Nos associations appellent les député-es à voter contre le projet de loi sur le Renseignement. Les débats qui se sont tenus à l’Assemblée nationale ont confirmé nos inquiétudes. Ils les ont parfois renforcées. Les parlementaires favorables au texte doivent cesser de mépriser l’expertise de la société civile et se rendre enfin compte que les restrictions aux libertés et aux droits, confirmées par ses artisans eux-mêmes, ne permettront pas de lutter contre le terrorisme.

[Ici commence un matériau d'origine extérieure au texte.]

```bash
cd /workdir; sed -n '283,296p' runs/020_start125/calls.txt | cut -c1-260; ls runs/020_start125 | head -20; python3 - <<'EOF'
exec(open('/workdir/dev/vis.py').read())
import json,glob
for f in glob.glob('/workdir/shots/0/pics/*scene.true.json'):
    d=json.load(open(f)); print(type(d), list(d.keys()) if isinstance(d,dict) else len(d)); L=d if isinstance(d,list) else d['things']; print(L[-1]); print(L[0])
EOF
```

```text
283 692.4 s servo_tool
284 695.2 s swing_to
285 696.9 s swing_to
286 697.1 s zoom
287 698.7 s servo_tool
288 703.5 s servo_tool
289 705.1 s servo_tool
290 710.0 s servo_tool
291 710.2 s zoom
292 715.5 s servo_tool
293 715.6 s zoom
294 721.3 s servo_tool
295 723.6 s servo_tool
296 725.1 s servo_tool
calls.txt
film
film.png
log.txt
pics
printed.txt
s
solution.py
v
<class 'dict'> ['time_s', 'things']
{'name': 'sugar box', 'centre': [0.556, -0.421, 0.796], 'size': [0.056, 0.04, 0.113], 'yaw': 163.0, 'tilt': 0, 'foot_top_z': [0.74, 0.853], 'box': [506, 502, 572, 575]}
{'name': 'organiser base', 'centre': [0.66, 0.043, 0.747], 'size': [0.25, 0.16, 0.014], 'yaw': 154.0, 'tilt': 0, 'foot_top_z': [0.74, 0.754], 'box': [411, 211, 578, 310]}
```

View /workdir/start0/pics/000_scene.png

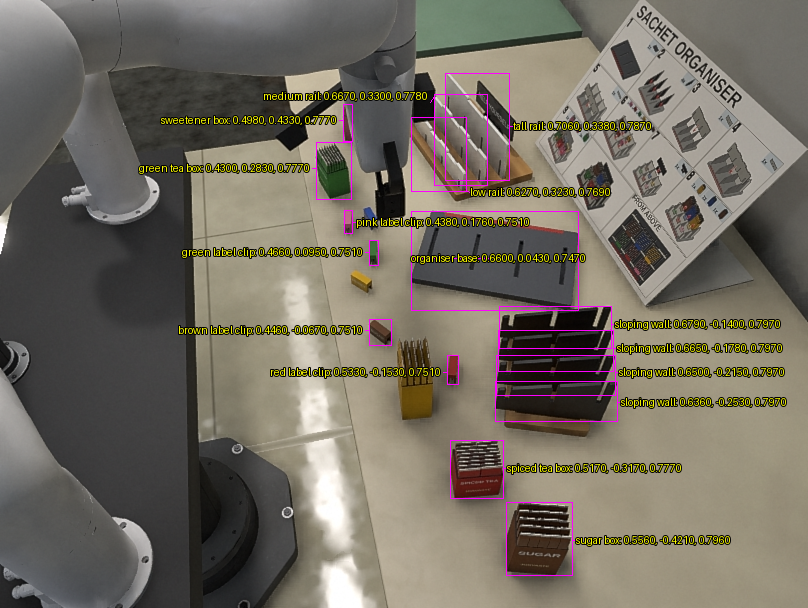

Traiter les militantEs des droits humains en terroristes
Comme nous l’indiquions lundi, la mention des « intérêts majeurs économiques, scientifiques et industriels de la France » comme finalités est très floue et peut s’appliquer aux associations remettant en cause la politique française quand celle-ci menace la santé ou les droits des citoyen-nes. Le président de la commission des lois, Jean-Jacques Urvoas, promoteur du texte, a confirmé en séance lundi soir, la réalité de ces pratiques et conclu que le texte en débat les prolongera[[À des exemples précis de risques pour des militant-es, des lanceur-ses d’alerte ou de journalistes d’être surveillé-es, Jean-Jacques Urvoas a fini par répondre : « Nous sommes régulièrement confrontés à cette question : aujourd’hui, si un service veut demander une interception de sécurité sur une personne, le travail de la CNCIS est de vérifier si celle-ci est conforme à la loi. Si c’est le cas, l’autorisation sera donnée ; sinon, l’avis de la Commission sera défavorable. Ces avis sont suivis ou non par le Gouvernement mais, dans 98 % ou 99 % des cas, ils le sont – relisez les vingt-et-un rapports de la CNCIS. Demain, il se passera exactement la même chose. Nos services ne sont pas des administrations hors-sol : ils sont pilotés et dirigés, on en assume la responsabilité. Ils ne prennent pas des initiatives de leur propre chef. J’imagine que le responsable de la DGSE en parle au ministre de la défense et que celui de la DGSI évoque les sujets avec le ministre de l’intérieur. Il se passera demain avec les autres techniques la même chose qu’aujourd’hui avec les interceptions de sécurité. »]]. L’article premier ouvre donc bien à une surveillance généralisée des citoyen-nes, notamment des militant-es des droits humains qui sont mis-es sur le même pied que des terroristes. Au-delà de cette menace directe sur nos combats et les libertés humaines, il en va aussi de l’efficacité de la prévention des attentats : qui peut croire qu’il sera plus facile d’anticiper des actes terroristes en surveillant ainsi les militant-es des droits humains ? Il y a là une contradiction que les députés favorables au texte n’ont pas voulu résoudre.Menaces sur nos vies privées et la confidentialité de notre état de santé
De nombreux amendements protecteurs ont été repoussés. Ils visaient à introduire de fragiles garde-fous pour garantir la protection de nos vies privées, notamment des échanges concernant notre santé, mais aussi notre sexualité, nos opinions, nos loisirs. La commission de contrôle, notamment, n’aura pas les pouvoirs suffisants par rapport aux enjeux. Les discussions ont témoigné d’une rare désinvolture chez beaucoup d’élu-es face aux questions de confidentialité et de respect de notre vie privée. Sur les questions de santé, notamment, la majorité des parlementaires estimait que les médecins devaient être en partie protégés, sans se rendre compte que le secret médical appartient au patient, et non au professionnel[[Mardi soir, en séance, Jean-Jacques Urvoas indiquait : « Autant je comprends, du point de vue du fonctionnement de la démocratie et de la vie publique, la nécessité de protéger des professions comme celles de journaliste ou d’avocat, autant il me semble que celle de médecin n’entre pas exactement dans le même champ. ». Et il a fallu rappeler au promoteur du texte, le député socialiste, que le secret médical protégeait le patient, et non le médecin.]]. Sans se rendre compte non plus des conséquences pour notre travail de suivi, s’il était confirmé que nos associations seraient sous surveillance quand elles sont contactées par des personnes vivant avec le virus du sida ou des hépatites virales. Ce texte représente un danger réel pour la démocratie, pour les droits de chacun-e à la vie privée et pour le travail de nos associations. Les député-es doivent s’y opposer, ne pas se contenter de l’abstention et voter contre. Les promoteur-ses du texte doivent cesser de répondre à nos préoccupations par le mépris et se rendre compte de la réalité des menaces qu’ils font peser sur nos droits.